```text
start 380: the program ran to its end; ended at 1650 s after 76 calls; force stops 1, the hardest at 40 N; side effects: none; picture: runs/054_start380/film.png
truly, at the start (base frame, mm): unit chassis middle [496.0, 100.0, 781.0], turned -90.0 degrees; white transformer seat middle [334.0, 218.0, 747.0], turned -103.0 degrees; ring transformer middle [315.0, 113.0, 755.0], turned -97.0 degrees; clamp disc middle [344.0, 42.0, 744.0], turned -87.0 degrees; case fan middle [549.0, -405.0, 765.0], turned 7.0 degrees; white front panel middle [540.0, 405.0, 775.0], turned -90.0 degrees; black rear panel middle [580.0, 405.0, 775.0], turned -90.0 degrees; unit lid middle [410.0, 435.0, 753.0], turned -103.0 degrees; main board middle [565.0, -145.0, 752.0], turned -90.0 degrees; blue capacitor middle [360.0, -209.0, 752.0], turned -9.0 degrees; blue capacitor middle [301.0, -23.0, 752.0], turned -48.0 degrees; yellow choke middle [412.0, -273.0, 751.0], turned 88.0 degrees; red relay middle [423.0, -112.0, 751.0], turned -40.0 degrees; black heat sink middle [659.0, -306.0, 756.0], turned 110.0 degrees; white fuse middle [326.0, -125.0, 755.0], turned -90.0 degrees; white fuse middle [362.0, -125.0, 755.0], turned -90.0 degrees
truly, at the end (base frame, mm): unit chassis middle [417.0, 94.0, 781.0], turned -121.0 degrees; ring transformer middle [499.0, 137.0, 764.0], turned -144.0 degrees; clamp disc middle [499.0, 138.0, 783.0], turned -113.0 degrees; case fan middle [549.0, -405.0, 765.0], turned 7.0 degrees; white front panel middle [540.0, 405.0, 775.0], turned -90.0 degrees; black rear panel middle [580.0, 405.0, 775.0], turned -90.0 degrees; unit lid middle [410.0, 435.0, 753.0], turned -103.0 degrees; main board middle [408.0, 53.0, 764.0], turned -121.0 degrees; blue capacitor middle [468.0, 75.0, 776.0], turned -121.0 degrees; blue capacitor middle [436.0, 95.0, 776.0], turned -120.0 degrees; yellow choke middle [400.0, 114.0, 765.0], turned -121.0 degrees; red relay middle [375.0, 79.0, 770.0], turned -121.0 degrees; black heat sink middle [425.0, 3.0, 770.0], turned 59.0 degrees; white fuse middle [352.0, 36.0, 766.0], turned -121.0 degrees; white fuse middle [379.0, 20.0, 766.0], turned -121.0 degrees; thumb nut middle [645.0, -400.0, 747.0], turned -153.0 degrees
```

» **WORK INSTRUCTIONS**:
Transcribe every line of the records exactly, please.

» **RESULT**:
```text
start 380: the program ran to its end; ended at 1650 s after 76 calls; force stops 1, the hardest at 40 N; side effects: none; picture: runs/054_start380/film.png
truly, at the start (base frame, mm): unit chassis middle [496.0, 100.0, 781.0], turned -90.0 degrees; white transformer seat middle [334.0, 218.0, 747.0], turned -103.0 degrees; ring transformer middle [315.0, 113.0, 755.0], turned -97.0 degrees; clamp disc middle [344.0, 42.0, 744.0], turned -87.0 degrees; case fan middle [549.0, -405.0, 765.0], turned 7.0 degrees; white front panel middle [540.0, 405.0, 775.0], turned -90.0 degrees; black rear panel middle [580.0, 405.0, 775.0], turned -90.0 degrees; unit lid middle [410.0, 435.0, 753.0], turned -103.0 degrees; main board middle [565.0, -145.0, 752.0], turned -90.0 degrees; blue capacitor middle [360.0, -209.0, 752.0], turned -9.0 degrees; blue capacitor middle [301.0, -23.0, 752.0], turned -48.0 degrees; yellow choke middle [412.0, -273.0, 751.0], turned 88.0 degrees; red relay middle [423.0, -112.0, 751.0], turned -40.0 degrees; black heat sink middle [659.0, -306.0, 756.0], turned 110.0 degrees; white fuse middle [326.0, -125.0, 755.0], turned -90.0 degrees; white fuse middle [362.0, -125.0, 755.0], turned -90.0 degrees
truly, at the end (base frame, mm): unit chassis middle [417.0, 94.0, 781.0], turned -121.0 degrees; ring transformer middle [499.0, 137.0, 764.0], turned -144.0 degrees; clamp disc middle [499.0, 138.0, 783.0], turned -113.0 degrees; case fan middle [549.0, -405.0, 765.0], turned 7.0 degrees; white front panel middle [540.0, 405.0, 775.0], turned -90.0 degrees; black rear panel middle [580.0, 405.0, 775.0], turned -90.0 degrees; unit lid middle [410.0, 435.0, 753.0], turned -103.0 degrees; main board middle [408.0, 53.0, 764.0], turned -121.0 degrees; blue capacitor middle [468.0, 75.0, 776.0], turned -121.0 degrees; blue capacitor middle [436.0, 95.0, 776.0], turned -120.0 degrees; yellow choke middle [400.0, 114.0, 765.0], turned -121.0 degrees; red relay middle [375.0, 79.0, 770.0], turned -121.0 degrees; black heat sink middle [425.0, 3.0, 770.0], turned 59.0 degrees; white fuse middle [352.0, 36.0, 766.0], turned -121.0 degrees; white fuse middle [379.0, 20.0, 766.0], turned -121.0 degrees; thumb nut middle [645.0, -400.0, 747.0], turned -153.0 degrees
```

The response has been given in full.